Hess Midstream (NYSE:HESM) is, by design of the backers, never on the bargain table. Yet, the prices of the past clearly were a purchasing opportunity. This is largely because the backers of Hess Midstream want to raise money from time to time by selling their shares in the company. But in order to do so with a reasonable profit, they must do their best to keep the price rising. That makes current prices likely a good thing even if the stock is not “cheap” or a “bargain” by many measures.
Recently, Hess Midstream announced the purchase of about 3.6 million unconverted units that are part of the noncontrolling interest. The purchase and retirement of those units will mean that there are less units outstanding. There has been a steady announcement of repurchases ever since the midstream went public a few years ago.
Back in fiscal year 2021, the company repurchased $750 million units from the backers at a price of $24 per share. That repurchase led to an immediate 10% increase in the dividend with a still conservative debt ratio. That was one of the larger share retirements in recent years.
Investors are doing fairly well because this management wants a ready cash source. Therefore, it is doing what it can to maintain a decent stock price so there is an avenue to raise money for the backers if that is needed.
Investors benefit from the decreasing share count and the increasing dividend every year. This creates a growth and income play which generally has a little more value than a strictly income play with a flat distribution over the years.
Even though Hess intends to use the Bakken leases as a cash flow source to fund the Guyana project if needed, there is still a fair amount of room for the midstream business to grow. Therefore, it is likely that the Bakken business and the midstream business will grow at different rates for some time to come.
As clearly shown above, the rapid growth pace will slow. Hess Midstream may have more Hess (HES) leases to service. But Hess does not have infinite Bakken business to service. So sooner or later Hess Midstream will have an activity pattern to follow. Such a pattern will be limited by some take or pay provisions. But there will be a time when the midstream gets to that mature phase.
At that point, there will have to be a decision about whether to diversify away from Hess somewhat so growth can continue or to maintain the current relationship as a mature service provider. But that time will not be for a while.
The current presentation guides to at least a 5% growth rate in the near future. When that is combined with a robust distribution rate and some share repurchases, the current price remains attractive for those interested in an income and growth vehicle that has a conservative debt midstream ratio.
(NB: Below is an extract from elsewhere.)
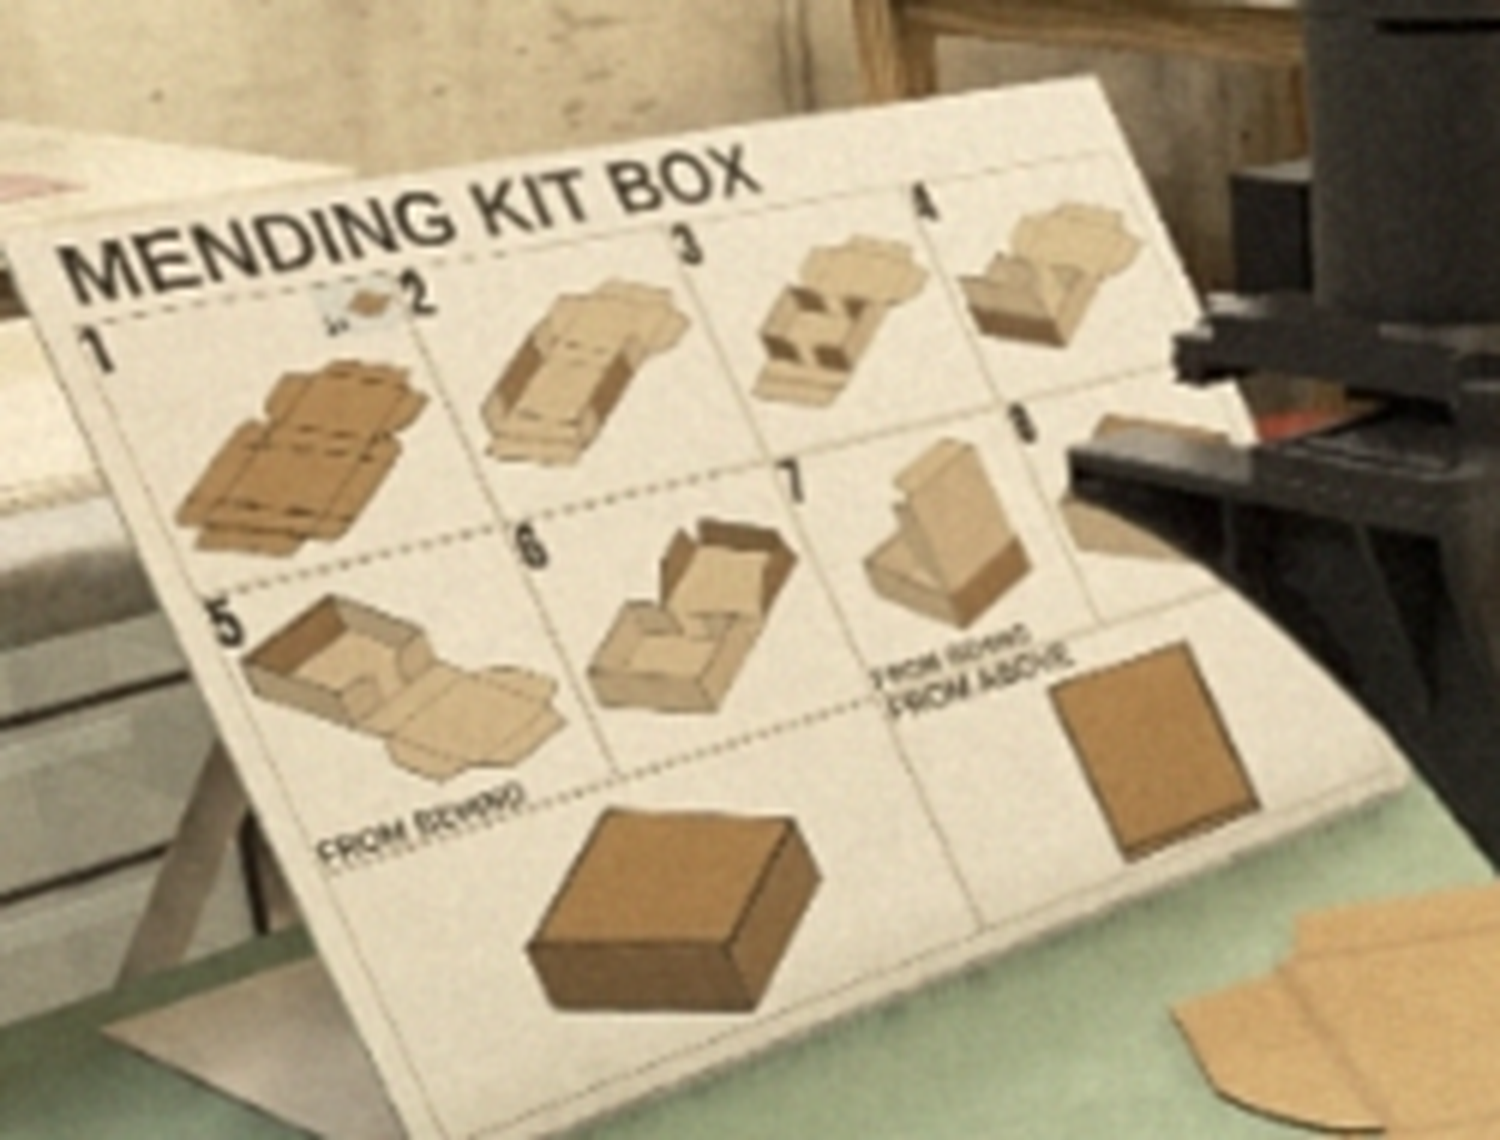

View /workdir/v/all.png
Hess increased the sales stream through the purchase and expansion of the Tioga natural gas plant. The current robust commodity price environment (compared to not too long ago) still enables some slow growth of production.
Older wells often represent increasing business as many times water (among other things) has to be separated from the sales stream and properly disposed or recycled. In that sense the older wells represent a slightly counter-cyclical effect on the business.
But the overall business has benefited through the close cooperation with the midstream subsidiary as well as the increasing gathering abilities of the midstream.
Hess Midstream actually has redundant capabilities in case one option becomes unavailable for whatever reason. But the optionality to pick stronger markets is an advantage that few companies in the industry ever really explore. This often results in a price received advantage that heads straight to the bottom line with only a few minor reductions along the way.
The ability to choose markets and have export ability is important as the United States generally produces more light oil than it needs. We as a country export light oil and important discounted heavy oil to make money on the spread. It helps our balance of payments situation.
As the production growth of Hess slows, the capital requirements of the midstream will also decline. This of course will lead to expectations of more free cash flow.
Hess Midstream is likely to repurchase more shares in the future from its sponsors to maintain a relatively robust (for midstream) growth rate per share. That would likely dictate a fair amount of money dedicated to reducing the already low debt load.
Should oil prices fall so that the Guyana joint venture is no longer cash flow positive, then Hess and likely its partner as well would raise cash through a secondary sale of shares. Traditionally Hess Midstream purchases shares from a secondary sale to blunt the effect of more shares in the public market and the resulting pricing weakness after that. But there needs to be room on the bank line (and conservative debt ratios) to do that when the need arises.
This midstream is one of very few that offers a middle teen percentage return for the foreseeable future from a combination of a dividend, dividend raises, and share repurchases. That return is likely to last well into the future from the current price.
The current backers of the midstream have masterfully raised money while keeping the common price in an upward trajectory over time. This is that rare instance of backers needing money but knowing how to do it without cratering the midstream price.
Recently, the dividend was increased yet again with the first quarter report. Those increases appear to be set every quarter for the foreseeable future. The current dividend is still well covered. So future increases are not a problem.
Hess, the parent company, is an investment grade company. That is fairly strong backing for a company like this with one major customer. This stock remains a decent buying opportunity for buy and hold investors looking for an income and growth opportunity that has a relatively high combined return.